TECHNOLOGY

Tapping into the internet of things

LOCOMOTIVES that are moving data centres. Jet engines that generate one terabyte of data on a Perth to Sydney flight. That is not the future, that is now and things are only going to get more interesting, according to GE chairman and CEO Jeff Immelt.

Noel Dyson
GE chairman and CEO Jeff Immelt

GE chairman and CEO Jeff Immelt

Indeed, Immelt says he is excited by the promise of the Internet of Things and what it can bring to businesses and leaders.

In simple terms this is where control sensors and the like in various pieces of equipment report the data they are collecting.

This flood of data poses some massive challenges but also great opportunities.

“We’re just in the beginning phase of the Internet of Things,” Immelt told a Perth business lunch yesterday.

“It’s a combination of technologies. It’s things like control sensors being blended with long term machines and devices such as jet engines and locomotives.

“A flight between Perth and Sydney can generate a terabyte of data.”

So what does this mean for the resources sector?

“Think about no unplanned downtime,” Immelt said.

“Think about how you manage your fleets. Think about labour productivity.”

Immelt said productivity growth over the past four years had been running at about 1%.

“I see we can do a better job of this and information will be an important part,” he said.

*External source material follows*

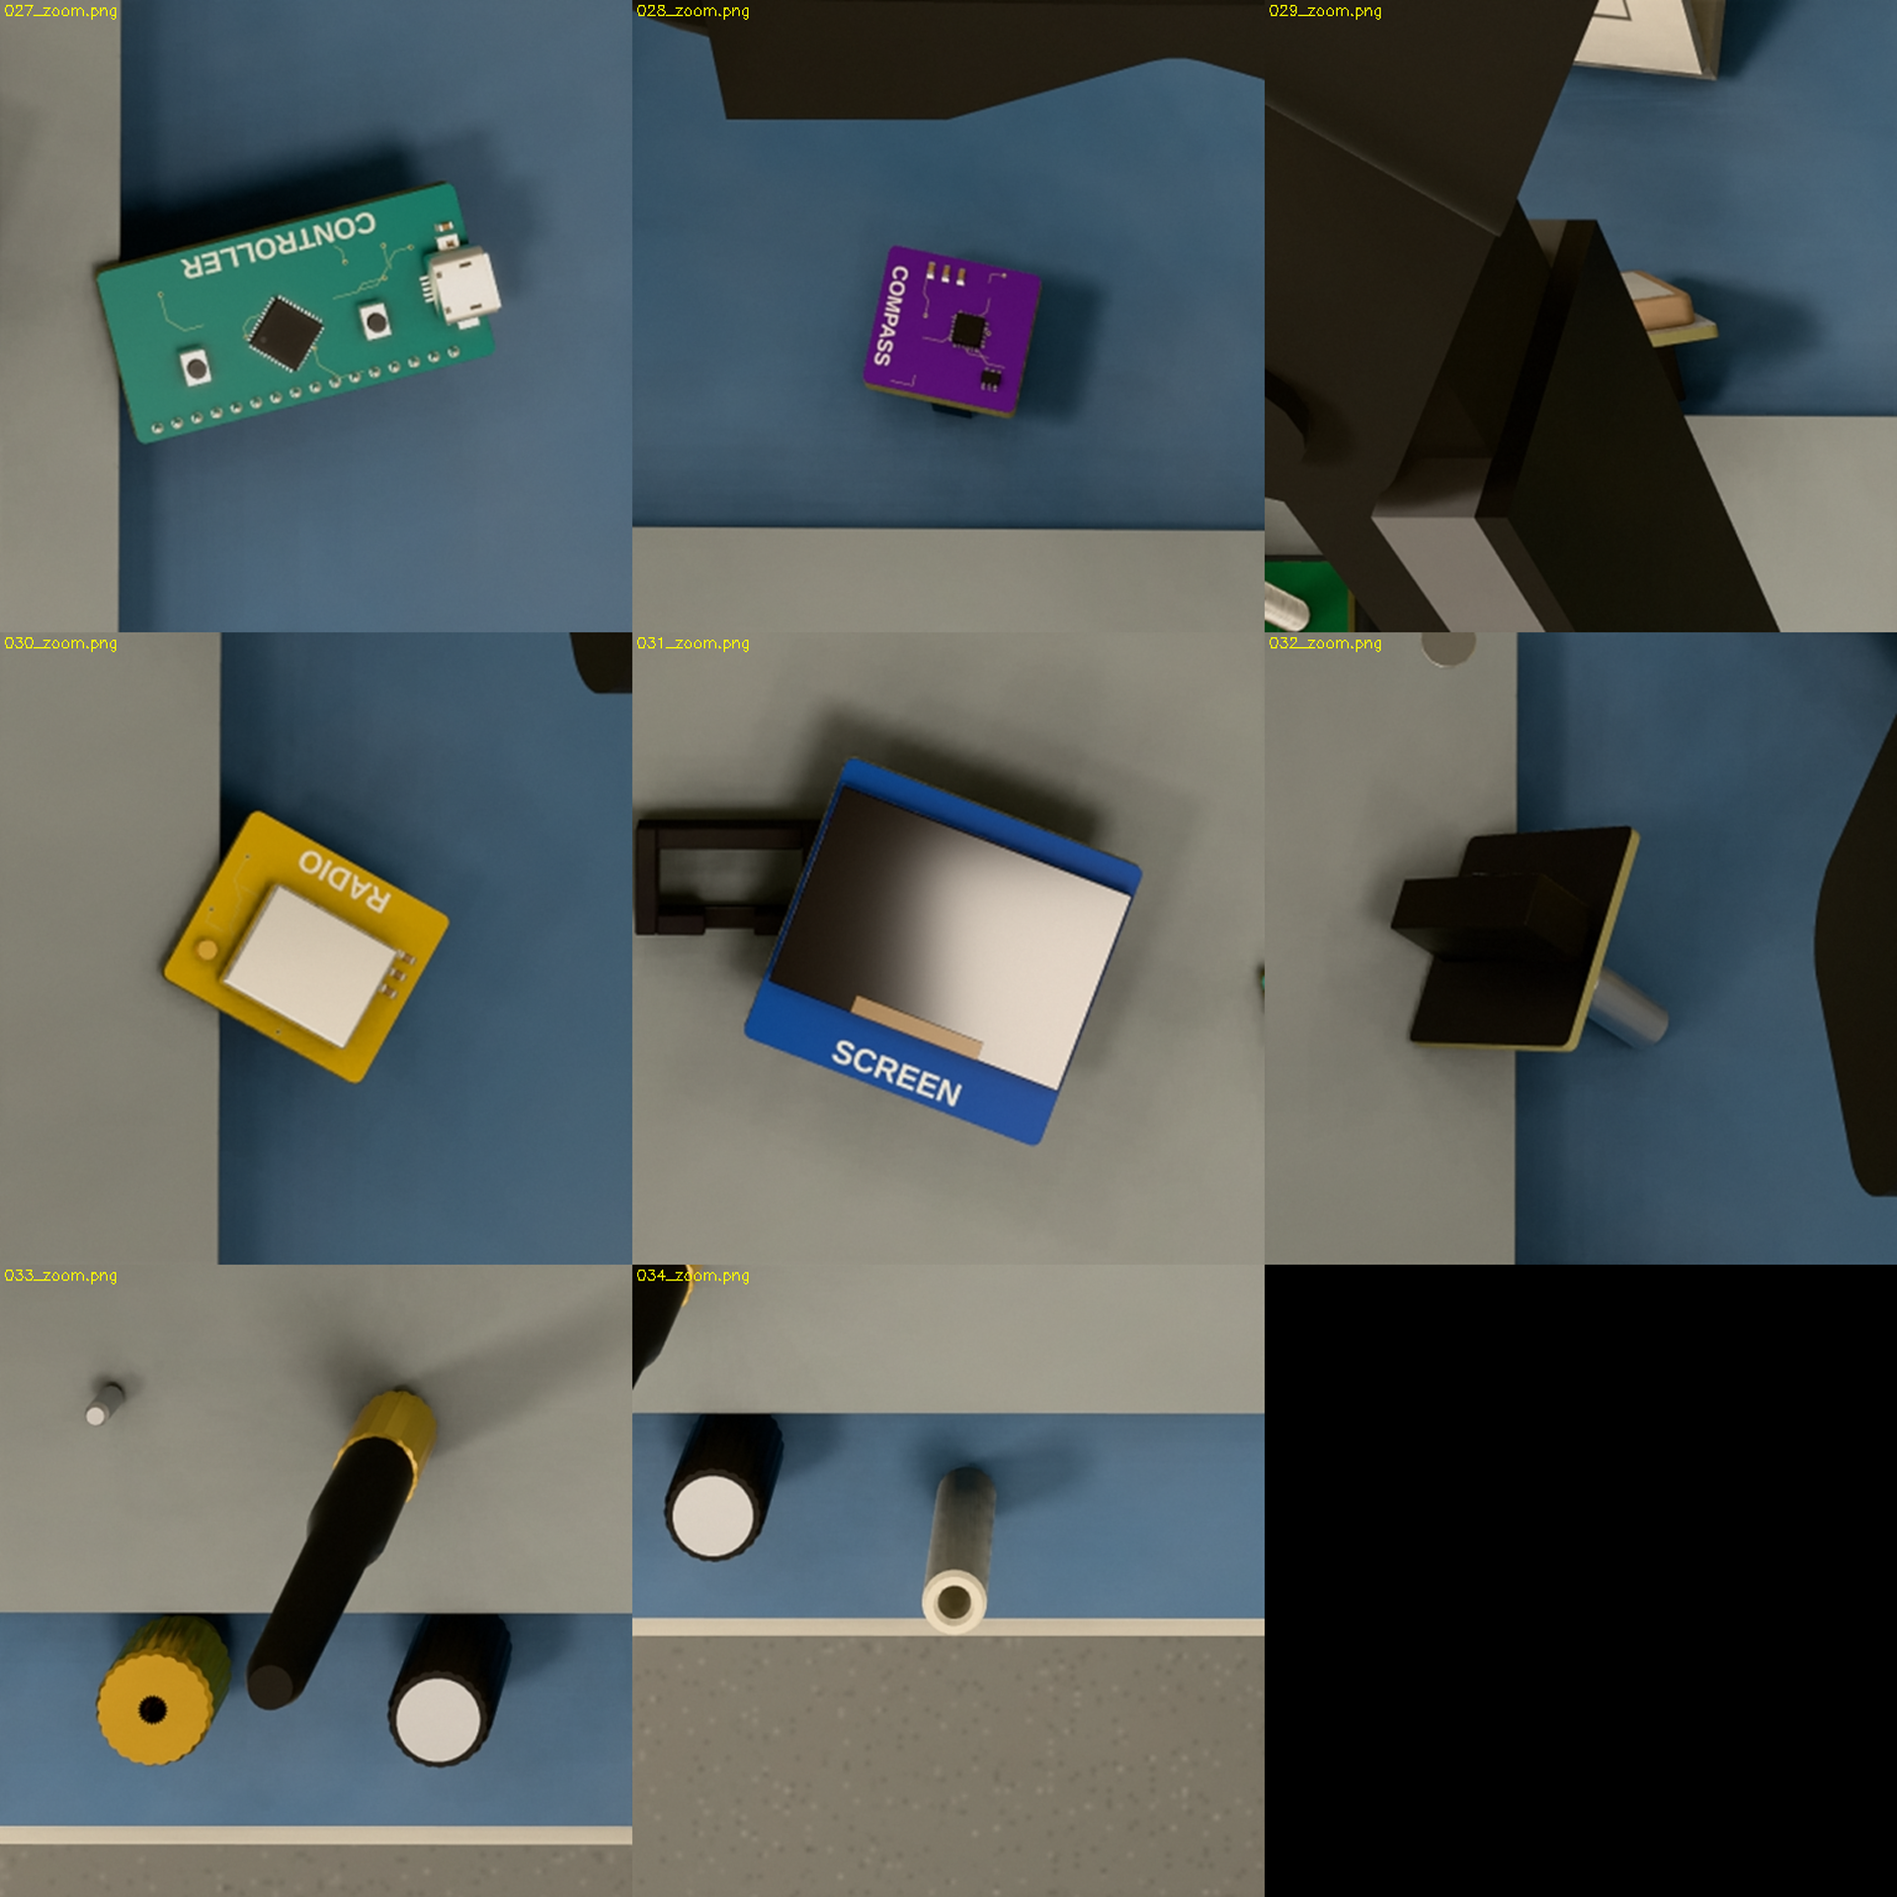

This of course will change some of the ways business is done and the roles of some who do it.

Take the chief information officer for example.

“This will change what a CIO is,” Immelt said.

“The function has been completely reborn and redesigned. It used to be about outsourcing. Now it is a big part of productivity improvements.”

GE has made big inroads into the IoT sphere but Immelt admits it is still early days.

When asked whether GE was trying to become another Oracle, he made the point of how well traditional businesses had gone with the consumer internet boom.

“These days 15% of the S&P500 are consumer internet companies that didn’t exist 20 years ago,” Immelt said, making the point that none of the older S&P500 companies had made inroads into that.

He does not want to have the same thing happen with the industrial internet.

“Our idea is to open up our platform and have our customers write their own apps on it,” Immelt said.

“If you are an IT professional at BHP [Billiton] or Shell you can write and create apps.

“I think that’s where the future is ultimately going to go.”

The six foot four former gridiron player had quite the baptism of fire when he took the reins at GE.

Following in the footsteps of Jack Welch would be a challenge for most people but Immelt, who took over GE’s chairmanship on September 7 2001, had an even bigger hurdle to clear just four days later.

As the dust from the twin towers settled, the predicament the company was in became apparent.

In 2001 GE had a 50% market share in the jet engine market, was a major insurer, and also a financier to the airline industry.

Immelt said the company lent $30 billion to airlines to keep them going.

His other coup in the airline business, he believes was to double the company’s research and development investment in its jet engine business at the height of the global financial crisis.

That, Immelt said, was an important lesson to those in business – be prepared to invest when the times are tough.

He said running a business such as GE was not about perfection, it was about managing risk.

Sure, there are going to be failures along the way but the aim is to mitigate the outcomes from that and benefit from the successes.

Immelt believes the financial crisis was where he made his best ever business decision.

That was to raise $18 billion in equity on September 30 2008.

“That was probably the only day we could have done it,” he said.

Immelt faced some pretty substantial criticism for the move but did it worry him?

“That was probably the single best decision I made has a leader.”

As the leader of GE, Immelt does travel widely.

That has also fostered another of his views of leadership – that no chief executive should outsource their world view.

Yes, he has staff in each of the countries GE operates in and gets their views on the state of play in each region to inform his opinions, but his view of the world remains his own.

Immelt said he believed China still had much potential, even if he felt unqualified to comment on whether official growth figures were real or not.

But he does go there regularly.

“China is not that bad,” Immelt said.

“There is still going to be consumption of iron ore.

“The shopping centres are full when you go to China. The airports are full when you go to China. The planes are full when you go to China.

“In a lot of industries there is robust growth.

“Over the long-term I think China is going to continue to be a major player on the global stage.”

What about India?

On this point Immelt is not so sure.

“For GE China and India were the same size in the late 1990s,” he said.

“Now China is four to five times bigger.”

The problem, as Immelt sees it, is that India did not take the sort of infrastructure investment steps that China took and is therefore behind the eight ball.

“There are a lot of structural challenges India has to overcome,” Immelt said.

“It is hard to do business there.

“We always try to find a different way to play a country. In India we do a lot of our manufacturing there now.”